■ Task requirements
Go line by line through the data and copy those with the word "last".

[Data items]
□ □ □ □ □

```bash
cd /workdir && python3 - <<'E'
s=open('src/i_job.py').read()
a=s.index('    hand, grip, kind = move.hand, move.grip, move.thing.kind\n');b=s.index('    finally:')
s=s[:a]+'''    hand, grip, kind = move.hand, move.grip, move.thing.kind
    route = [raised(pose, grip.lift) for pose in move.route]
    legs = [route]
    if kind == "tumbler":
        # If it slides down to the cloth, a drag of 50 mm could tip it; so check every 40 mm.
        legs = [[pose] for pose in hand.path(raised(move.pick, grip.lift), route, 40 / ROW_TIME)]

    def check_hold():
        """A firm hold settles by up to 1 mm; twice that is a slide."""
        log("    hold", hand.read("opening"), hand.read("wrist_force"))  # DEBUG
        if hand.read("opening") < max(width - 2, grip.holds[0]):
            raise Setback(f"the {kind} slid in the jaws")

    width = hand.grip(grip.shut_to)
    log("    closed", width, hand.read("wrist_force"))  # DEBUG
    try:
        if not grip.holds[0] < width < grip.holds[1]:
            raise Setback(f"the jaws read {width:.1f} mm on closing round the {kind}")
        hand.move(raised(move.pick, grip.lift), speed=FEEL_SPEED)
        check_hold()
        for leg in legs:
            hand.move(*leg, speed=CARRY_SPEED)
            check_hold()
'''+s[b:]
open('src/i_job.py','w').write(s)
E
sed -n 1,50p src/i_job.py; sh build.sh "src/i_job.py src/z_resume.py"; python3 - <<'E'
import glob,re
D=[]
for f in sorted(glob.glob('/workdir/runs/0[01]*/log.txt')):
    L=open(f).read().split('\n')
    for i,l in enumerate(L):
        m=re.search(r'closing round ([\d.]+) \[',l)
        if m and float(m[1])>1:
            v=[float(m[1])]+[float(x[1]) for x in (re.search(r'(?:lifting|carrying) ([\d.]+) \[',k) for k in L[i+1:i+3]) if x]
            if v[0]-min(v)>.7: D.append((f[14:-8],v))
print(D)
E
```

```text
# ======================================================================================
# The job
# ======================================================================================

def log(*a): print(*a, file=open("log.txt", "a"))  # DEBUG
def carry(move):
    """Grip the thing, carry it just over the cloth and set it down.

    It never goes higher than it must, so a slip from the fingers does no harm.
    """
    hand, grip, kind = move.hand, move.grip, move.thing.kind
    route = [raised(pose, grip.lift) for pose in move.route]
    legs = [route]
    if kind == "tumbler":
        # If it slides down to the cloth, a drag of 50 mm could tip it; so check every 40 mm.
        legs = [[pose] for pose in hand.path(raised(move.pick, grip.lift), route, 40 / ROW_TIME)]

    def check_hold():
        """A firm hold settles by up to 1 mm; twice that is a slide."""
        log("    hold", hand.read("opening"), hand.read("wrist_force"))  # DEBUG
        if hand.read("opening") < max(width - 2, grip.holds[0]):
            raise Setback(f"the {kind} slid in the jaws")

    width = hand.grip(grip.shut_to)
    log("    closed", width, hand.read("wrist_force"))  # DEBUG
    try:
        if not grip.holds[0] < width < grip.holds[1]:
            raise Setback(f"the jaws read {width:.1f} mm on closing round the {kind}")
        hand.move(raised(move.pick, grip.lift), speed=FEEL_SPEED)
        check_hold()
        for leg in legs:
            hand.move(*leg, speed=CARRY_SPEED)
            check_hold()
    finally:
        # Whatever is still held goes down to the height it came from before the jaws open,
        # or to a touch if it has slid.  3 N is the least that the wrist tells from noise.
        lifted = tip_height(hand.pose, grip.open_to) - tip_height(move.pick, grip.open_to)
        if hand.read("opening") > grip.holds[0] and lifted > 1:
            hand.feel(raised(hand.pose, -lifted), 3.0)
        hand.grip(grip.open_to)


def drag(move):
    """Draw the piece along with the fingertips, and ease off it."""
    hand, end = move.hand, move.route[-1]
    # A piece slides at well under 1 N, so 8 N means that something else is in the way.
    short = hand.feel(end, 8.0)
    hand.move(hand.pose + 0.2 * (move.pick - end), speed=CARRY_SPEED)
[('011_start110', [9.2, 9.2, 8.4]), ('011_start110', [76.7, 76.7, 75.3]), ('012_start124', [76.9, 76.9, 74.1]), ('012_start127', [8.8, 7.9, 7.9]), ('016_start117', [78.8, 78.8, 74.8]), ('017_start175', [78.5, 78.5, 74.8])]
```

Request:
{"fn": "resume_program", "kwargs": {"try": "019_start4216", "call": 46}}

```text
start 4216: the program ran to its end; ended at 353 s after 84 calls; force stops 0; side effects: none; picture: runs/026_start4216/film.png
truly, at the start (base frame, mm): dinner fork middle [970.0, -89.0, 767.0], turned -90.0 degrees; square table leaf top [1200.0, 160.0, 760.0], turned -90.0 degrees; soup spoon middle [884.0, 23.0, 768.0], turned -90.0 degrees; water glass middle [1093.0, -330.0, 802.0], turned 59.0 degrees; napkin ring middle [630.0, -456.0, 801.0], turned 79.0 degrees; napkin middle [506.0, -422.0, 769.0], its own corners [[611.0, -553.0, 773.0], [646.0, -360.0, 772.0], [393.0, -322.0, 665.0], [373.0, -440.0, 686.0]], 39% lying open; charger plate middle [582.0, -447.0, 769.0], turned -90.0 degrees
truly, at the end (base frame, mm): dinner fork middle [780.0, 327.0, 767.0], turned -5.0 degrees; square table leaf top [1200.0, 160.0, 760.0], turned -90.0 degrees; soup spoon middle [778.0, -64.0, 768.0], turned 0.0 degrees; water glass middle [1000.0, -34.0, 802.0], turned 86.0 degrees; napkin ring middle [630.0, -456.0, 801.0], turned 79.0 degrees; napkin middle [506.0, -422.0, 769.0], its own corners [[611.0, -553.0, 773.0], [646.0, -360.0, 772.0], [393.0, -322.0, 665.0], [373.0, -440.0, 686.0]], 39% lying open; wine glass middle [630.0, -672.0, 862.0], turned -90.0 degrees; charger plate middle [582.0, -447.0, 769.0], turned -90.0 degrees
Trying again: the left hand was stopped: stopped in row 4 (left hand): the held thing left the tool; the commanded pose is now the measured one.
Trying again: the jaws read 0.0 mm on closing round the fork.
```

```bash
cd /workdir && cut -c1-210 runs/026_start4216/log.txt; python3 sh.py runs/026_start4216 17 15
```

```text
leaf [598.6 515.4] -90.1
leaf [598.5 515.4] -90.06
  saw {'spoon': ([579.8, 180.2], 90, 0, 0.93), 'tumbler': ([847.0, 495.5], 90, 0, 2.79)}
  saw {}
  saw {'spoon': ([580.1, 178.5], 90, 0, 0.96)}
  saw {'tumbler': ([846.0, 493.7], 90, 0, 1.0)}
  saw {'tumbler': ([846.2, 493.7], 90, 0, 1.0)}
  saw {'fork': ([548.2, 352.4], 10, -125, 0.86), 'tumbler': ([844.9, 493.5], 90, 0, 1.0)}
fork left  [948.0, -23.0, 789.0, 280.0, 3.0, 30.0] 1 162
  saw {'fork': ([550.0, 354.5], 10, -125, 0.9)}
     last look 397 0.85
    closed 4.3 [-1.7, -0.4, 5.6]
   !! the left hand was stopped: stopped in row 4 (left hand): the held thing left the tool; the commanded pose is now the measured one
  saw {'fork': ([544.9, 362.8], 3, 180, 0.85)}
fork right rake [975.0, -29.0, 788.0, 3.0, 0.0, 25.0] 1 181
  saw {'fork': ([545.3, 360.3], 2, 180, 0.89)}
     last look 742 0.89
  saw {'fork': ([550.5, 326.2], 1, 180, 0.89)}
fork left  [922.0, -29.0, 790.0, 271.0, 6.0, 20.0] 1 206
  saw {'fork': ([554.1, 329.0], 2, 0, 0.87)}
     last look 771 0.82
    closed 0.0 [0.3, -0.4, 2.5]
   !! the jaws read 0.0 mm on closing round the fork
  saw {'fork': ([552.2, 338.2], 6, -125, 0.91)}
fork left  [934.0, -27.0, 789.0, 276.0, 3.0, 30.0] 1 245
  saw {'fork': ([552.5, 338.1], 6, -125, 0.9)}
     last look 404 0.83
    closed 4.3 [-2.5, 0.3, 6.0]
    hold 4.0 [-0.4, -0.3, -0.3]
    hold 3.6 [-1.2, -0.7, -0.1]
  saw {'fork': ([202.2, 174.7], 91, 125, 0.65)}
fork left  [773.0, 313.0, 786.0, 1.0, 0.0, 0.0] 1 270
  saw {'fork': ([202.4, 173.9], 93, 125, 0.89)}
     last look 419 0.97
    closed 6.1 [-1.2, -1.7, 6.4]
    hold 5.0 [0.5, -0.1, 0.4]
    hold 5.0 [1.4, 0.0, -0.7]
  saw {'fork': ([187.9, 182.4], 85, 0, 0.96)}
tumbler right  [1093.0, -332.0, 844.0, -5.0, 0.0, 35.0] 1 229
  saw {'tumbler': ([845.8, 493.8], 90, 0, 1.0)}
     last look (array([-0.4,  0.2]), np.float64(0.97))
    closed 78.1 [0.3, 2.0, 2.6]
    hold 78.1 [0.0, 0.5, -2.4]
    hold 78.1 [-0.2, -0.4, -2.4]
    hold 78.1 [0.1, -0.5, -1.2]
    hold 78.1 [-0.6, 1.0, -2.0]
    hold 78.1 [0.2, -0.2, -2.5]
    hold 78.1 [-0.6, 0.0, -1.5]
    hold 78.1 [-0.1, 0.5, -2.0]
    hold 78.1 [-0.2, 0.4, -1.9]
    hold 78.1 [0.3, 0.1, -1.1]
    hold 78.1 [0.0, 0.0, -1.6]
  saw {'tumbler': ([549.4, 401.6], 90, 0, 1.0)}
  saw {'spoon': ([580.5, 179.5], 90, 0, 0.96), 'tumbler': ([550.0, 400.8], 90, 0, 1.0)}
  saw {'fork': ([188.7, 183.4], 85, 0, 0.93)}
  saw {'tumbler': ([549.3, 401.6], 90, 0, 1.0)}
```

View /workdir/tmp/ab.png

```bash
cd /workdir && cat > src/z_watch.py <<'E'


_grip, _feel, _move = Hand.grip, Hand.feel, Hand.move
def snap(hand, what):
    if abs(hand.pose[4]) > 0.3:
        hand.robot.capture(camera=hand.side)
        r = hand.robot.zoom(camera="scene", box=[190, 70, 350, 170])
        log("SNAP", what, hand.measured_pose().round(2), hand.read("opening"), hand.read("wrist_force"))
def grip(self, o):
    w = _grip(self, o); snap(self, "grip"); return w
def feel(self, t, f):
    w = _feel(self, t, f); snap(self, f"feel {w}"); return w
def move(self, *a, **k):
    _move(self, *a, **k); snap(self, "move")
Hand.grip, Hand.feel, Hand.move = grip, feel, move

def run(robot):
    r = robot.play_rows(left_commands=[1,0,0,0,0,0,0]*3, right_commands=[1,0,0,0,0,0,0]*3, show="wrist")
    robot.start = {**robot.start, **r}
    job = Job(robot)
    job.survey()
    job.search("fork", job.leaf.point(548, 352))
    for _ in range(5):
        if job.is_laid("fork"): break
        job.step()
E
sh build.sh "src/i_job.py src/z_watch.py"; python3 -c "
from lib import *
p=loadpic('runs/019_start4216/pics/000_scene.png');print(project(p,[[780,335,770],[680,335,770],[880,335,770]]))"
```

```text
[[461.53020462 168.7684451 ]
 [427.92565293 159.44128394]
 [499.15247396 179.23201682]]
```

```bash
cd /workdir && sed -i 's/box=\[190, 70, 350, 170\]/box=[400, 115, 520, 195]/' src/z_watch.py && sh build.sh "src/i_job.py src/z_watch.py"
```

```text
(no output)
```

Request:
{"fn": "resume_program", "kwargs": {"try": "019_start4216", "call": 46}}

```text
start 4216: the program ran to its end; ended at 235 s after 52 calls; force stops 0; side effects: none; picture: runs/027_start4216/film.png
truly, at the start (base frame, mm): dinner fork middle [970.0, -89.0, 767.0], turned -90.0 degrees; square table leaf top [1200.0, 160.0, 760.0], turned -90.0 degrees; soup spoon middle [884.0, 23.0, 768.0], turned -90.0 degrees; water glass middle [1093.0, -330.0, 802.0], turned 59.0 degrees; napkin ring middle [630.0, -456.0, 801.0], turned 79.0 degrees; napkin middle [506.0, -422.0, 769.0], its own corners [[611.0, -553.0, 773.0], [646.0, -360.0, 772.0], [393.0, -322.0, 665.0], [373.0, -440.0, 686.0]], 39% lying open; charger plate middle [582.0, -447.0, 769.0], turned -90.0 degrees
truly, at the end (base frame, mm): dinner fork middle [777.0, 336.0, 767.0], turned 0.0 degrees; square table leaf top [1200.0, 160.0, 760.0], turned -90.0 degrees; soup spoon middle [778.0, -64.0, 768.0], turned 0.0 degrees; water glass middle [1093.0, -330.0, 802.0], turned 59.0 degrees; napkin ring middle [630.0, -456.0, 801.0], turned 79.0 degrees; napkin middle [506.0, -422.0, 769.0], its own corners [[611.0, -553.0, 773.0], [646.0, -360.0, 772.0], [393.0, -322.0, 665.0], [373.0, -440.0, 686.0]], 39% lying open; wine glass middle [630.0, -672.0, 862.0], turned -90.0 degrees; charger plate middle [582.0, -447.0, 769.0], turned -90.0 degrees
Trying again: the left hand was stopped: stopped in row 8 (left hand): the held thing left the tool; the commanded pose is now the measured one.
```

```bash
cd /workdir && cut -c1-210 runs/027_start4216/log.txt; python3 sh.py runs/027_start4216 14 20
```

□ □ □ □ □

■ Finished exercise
     last look 397 0.85
     last look 742 0.89
     last look 771 0.82
     last look 404 0.83
     last look 419 0.97
     last look (array([-0.4,  0.2]), np.float64(0.97))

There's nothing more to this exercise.